Reynerio Tamayo en HD

Reynerio Tamayo en HD

  • Obras pertenecientes a la autoría del reconocido artista Reynerio Tamayo. Fotos Erian Peña Pupo
    Obras pertenecientes a la autoría del reconocido artista Reynerio Tamayo. Fotos Erian Peña Pupo
  • Obras pertenecientes a la autoría del reconocido artista Reynerio Tamayo. Fotos Erian Peña Pupo
    Obras pertenecientes a la autoría del reconocido artista Reynerio Tamayo. Fotos Erian Peña Pupo
  • Obras pertenecientes a la autoría del reconocido artista Reynerio Tamayo. Fotos Erian Peña Pupo
    Obras pertenecientes a la autoría del reconocido artista Reynerio Tamayo. Fotos Erian Peña Pupo

Expuesta en el Hotel Plaza Colón, como parte de las actividades del XV Festival Internacional de Cine de Gibara,Tamayo HD recorre parte de la creación reciente del pintor Reynerio Tamayo, uno de los artistas cubanos más importantes de las últimas décadas.
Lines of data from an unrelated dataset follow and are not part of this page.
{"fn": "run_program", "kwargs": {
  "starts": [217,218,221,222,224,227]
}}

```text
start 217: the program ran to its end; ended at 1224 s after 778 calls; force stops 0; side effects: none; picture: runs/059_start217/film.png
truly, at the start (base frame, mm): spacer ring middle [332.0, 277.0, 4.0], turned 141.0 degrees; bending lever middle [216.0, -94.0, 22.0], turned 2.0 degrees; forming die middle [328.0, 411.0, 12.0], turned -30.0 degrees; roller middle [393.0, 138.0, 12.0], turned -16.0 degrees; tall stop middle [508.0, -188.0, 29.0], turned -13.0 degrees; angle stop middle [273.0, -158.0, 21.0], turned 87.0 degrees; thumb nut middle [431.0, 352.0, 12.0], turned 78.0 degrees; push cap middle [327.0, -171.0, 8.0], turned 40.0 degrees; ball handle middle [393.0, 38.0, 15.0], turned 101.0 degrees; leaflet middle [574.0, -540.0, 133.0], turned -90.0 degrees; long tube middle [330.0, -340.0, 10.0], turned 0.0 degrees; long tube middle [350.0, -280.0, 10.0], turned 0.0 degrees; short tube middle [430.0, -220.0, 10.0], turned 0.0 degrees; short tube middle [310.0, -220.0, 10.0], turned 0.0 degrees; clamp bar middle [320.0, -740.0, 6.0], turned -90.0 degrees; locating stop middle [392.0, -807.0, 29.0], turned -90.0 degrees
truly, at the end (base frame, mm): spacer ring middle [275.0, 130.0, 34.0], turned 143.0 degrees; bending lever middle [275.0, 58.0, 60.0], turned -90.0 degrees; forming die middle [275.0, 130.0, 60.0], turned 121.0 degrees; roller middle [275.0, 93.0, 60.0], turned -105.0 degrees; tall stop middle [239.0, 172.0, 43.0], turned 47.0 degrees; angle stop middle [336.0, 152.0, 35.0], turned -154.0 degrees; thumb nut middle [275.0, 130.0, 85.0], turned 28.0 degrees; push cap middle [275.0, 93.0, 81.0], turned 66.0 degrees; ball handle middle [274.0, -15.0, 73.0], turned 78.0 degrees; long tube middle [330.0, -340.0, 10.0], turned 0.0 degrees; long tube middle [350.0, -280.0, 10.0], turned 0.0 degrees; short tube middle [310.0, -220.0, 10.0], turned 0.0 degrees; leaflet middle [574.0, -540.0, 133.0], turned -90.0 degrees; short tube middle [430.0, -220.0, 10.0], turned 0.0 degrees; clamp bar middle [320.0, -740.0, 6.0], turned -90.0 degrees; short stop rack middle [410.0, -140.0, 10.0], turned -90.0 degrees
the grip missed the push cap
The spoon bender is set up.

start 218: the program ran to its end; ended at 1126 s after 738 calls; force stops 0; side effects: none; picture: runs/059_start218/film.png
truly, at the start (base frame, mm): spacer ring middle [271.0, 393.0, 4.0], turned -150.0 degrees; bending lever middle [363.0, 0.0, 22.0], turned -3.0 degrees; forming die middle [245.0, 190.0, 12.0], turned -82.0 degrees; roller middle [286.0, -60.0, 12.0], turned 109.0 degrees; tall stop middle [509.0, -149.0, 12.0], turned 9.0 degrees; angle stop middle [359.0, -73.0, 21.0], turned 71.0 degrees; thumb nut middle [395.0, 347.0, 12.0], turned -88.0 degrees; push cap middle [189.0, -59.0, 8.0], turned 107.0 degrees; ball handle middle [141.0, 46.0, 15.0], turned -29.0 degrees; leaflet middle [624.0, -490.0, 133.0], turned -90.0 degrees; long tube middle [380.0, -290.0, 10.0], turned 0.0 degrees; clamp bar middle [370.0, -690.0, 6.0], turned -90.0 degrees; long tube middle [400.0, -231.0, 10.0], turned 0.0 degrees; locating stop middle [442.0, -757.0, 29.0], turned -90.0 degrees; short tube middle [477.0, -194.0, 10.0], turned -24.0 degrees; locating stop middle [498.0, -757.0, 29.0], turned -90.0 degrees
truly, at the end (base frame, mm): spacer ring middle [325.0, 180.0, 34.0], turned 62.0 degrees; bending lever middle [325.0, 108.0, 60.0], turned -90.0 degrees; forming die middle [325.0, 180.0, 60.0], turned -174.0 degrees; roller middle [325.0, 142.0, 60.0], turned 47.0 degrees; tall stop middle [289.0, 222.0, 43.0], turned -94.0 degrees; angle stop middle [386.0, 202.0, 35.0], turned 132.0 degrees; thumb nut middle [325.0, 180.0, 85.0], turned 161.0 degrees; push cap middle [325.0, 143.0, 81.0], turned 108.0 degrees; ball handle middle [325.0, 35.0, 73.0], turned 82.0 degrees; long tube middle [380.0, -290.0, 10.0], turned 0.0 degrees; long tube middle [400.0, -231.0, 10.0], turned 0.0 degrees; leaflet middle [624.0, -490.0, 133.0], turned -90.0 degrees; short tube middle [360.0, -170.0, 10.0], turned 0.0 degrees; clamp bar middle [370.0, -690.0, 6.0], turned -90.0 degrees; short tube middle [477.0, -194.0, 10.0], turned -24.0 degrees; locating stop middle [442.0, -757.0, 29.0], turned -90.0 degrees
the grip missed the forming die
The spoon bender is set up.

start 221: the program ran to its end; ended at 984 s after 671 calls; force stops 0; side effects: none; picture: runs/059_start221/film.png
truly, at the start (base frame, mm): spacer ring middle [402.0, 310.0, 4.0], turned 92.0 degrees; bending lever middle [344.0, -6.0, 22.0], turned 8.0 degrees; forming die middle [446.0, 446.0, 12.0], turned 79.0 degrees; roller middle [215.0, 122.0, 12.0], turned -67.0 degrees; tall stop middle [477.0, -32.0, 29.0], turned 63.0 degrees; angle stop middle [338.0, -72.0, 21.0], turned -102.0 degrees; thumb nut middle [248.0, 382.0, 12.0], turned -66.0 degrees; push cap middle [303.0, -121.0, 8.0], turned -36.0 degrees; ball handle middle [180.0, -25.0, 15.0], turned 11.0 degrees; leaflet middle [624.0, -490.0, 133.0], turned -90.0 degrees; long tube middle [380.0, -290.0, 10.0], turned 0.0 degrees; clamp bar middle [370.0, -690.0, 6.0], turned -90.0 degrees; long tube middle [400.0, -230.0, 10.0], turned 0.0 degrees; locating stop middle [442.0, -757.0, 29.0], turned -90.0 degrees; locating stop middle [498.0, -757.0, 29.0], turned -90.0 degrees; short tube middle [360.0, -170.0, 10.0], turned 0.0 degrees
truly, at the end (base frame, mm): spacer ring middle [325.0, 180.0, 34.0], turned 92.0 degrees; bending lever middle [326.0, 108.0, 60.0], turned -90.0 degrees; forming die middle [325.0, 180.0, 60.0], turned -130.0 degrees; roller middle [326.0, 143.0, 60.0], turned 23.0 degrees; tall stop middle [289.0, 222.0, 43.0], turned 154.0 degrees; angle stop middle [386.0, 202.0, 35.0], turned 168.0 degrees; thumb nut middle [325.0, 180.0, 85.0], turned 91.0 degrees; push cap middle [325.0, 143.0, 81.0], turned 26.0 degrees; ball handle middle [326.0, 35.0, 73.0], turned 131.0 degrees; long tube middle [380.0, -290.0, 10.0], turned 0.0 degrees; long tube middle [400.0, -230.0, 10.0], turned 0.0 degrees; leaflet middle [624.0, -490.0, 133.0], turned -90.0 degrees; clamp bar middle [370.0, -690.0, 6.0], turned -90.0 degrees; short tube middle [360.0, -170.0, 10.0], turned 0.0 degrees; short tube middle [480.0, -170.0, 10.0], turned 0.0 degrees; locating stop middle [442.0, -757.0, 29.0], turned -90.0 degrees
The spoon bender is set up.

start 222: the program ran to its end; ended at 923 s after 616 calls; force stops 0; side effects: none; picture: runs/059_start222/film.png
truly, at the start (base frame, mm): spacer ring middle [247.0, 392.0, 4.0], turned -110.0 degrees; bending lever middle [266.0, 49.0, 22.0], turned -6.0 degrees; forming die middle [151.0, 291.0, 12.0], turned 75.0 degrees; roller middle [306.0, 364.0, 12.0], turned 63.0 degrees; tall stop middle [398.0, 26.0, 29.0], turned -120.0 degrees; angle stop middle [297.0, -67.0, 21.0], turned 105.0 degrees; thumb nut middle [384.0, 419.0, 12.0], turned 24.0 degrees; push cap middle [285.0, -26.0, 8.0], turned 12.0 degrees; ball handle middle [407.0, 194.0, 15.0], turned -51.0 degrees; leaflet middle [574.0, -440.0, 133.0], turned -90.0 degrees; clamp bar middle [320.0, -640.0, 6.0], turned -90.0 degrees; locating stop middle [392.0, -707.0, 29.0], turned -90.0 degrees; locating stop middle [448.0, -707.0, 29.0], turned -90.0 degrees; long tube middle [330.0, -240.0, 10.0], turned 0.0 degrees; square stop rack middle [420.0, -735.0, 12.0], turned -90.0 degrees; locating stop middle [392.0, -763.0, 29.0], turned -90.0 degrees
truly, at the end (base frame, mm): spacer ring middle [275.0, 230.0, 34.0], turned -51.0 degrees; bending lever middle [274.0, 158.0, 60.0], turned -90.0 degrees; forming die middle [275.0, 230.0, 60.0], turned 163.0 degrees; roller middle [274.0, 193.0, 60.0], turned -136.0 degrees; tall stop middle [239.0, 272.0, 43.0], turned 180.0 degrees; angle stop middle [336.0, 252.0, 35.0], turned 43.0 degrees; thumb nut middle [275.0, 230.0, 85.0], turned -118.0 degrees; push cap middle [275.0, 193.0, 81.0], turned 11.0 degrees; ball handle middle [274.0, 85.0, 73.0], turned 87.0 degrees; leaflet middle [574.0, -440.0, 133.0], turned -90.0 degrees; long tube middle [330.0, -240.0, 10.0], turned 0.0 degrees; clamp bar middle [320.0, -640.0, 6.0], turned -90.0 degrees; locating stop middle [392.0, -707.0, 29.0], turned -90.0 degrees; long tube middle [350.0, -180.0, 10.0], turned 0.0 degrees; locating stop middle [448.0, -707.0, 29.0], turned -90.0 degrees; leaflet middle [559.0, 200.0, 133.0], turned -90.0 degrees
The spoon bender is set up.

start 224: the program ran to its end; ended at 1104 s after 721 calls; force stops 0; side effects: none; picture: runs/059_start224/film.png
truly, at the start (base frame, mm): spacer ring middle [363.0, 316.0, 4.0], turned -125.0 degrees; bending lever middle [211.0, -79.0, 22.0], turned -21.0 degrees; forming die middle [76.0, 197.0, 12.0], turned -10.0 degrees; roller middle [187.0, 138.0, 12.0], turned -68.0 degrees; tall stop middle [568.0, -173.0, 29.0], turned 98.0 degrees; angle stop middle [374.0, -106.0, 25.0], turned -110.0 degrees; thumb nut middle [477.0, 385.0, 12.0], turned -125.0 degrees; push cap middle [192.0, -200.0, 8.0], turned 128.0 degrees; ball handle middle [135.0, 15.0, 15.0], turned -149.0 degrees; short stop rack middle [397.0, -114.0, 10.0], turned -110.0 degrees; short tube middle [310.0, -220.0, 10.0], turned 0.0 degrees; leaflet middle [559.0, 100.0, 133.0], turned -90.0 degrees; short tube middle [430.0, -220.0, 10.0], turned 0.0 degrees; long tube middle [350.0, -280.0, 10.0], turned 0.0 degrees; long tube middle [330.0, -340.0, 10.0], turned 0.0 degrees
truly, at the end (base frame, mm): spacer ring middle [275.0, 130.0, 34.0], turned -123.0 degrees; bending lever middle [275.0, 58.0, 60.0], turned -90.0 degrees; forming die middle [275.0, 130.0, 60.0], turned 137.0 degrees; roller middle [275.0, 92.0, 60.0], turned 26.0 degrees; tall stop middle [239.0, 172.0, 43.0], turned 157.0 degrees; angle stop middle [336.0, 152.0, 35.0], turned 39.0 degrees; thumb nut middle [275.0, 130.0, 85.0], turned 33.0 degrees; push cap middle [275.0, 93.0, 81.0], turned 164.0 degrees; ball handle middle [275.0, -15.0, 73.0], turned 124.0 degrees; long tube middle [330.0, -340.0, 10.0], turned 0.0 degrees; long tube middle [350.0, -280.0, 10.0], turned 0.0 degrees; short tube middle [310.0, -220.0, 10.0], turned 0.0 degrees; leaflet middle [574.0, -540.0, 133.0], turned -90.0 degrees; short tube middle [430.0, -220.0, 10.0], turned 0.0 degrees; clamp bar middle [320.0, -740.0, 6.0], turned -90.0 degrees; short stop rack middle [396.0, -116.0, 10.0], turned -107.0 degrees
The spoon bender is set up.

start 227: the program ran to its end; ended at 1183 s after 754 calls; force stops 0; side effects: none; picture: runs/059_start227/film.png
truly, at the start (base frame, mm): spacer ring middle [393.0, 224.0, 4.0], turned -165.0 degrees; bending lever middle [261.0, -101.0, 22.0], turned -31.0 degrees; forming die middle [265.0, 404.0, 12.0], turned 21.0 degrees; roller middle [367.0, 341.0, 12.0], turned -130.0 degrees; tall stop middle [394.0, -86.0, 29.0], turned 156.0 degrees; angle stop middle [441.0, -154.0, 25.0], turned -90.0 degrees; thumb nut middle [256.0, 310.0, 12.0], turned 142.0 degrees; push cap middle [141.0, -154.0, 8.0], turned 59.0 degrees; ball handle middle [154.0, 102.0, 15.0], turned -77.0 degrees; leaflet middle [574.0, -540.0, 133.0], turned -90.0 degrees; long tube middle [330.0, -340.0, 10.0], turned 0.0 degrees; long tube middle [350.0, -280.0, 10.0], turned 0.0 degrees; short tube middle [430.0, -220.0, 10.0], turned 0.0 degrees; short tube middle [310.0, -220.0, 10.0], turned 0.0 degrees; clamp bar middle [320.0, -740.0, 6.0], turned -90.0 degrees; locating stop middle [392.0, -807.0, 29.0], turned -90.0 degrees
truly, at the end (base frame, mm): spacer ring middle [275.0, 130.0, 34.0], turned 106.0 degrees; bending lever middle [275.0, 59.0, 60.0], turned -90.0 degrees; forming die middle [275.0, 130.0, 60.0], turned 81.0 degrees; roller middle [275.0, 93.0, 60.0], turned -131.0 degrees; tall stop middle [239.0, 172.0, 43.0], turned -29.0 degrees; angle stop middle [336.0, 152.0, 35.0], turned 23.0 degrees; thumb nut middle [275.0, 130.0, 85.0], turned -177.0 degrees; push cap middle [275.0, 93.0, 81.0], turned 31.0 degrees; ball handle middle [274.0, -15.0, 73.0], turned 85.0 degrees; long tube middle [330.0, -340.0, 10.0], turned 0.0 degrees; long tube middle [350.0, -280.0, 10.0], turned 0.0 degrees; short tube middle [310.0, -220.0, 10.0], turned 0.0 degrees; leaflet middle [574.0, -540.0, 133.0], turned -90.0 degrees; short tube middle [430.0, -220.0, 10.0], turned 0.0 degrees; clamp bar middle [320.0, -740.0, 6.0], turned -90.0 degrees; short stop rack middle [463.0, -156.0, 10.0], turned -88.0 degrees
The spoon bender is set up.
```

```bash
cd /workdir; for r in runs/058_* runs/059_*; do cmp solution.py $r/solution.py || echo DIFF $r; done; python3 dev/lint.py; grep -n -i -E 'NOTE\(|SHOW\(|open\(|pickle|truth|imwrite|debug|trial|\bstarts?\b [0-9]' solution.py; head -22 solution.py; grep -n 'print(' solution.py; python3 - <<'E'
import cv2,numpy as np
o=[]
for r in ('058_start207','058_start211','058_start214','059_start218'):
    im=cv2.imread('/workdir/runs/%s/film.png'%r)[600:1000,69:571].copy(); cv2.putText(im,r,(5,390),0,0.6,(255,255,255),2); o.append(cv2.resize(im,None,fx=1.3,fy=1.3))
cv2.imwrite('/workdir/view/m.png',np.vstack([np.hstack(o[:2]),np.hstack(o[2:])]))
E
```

En la estética de Reynerio Tamayo –creador altamente lúdico– conviven el choteo, aquel que según Jorge Mañach definiera al cubano, reminiscencias del pop, el humor gráfico en su sentido más abarcador, expresiones del cubano común y su temprana afición al béisbol, especialmente en su época de esplendor. Al igual que la pelota, a Tamayo le apasiona el devenir del arte y la historia en sentido general. Juega con ella a su manera, explora las disímiles posibilidades que, desde la creación pictórica, le ofrece.

La Habana de los años cincuenta del pasado siglo; capos famosos como Al Capone, Lucky Luciano, Mayer Lansky, Vito Corleone tropicalizado en la piel de un icónico Marlon Brando, incluso el intérprete Frank Sinatra; Vincent van Gogh y su mítica oreja cercenada, referente icónico en varias de sus obras; los clásicos almendrones estadounidenses de la década del cincuenta del pasado siglo; la Virgen de la Caridad del Cobre; la industria cultural; nuevamente el béisbol; íconos de la historia del arte manipulados a su antojo; figuras como Compay Segundo, Da Vinci, Salvador Dalí y sus obsesiones surrealistas… son “apropiados” por Tamayo en esta muestra.

Tamayo –escribió Rufo Caballero– “como buen posmoderno criollo, disloca el pensamiento antinómico y disfruta la paradoja erótica de hacer retozar el bien y el mal, lo demoníaco y lo epicúreamente sublime, la convención del género y el mito de la originalidad, la fijeza de la autoría y la religión del cambio, la teatralidad representacional de sus puestas en escena pictóricas y el afán de cierta verosimilitud que, lejos de descartar la narrativa, la condensa. Es, en suma, un sibarita del revés, un hedonista de lo torcido, un retratista de la obscenidad del perfume”.

Lúdico, irónico, perspicaz, manipulador como pocos, Reynerio Tamayo –creador del cartel de esta edición del Festival– reinventa y se reconstruye, al mismo tiempo que ha forjado claras mitologías individuales, reconocibles en el ámbito artístico dentro y fuera de Cuba. Su amplia obra, como la expuesta en Tamayo HD, es imprescindible en la llamada generación de los 90 en Cuba.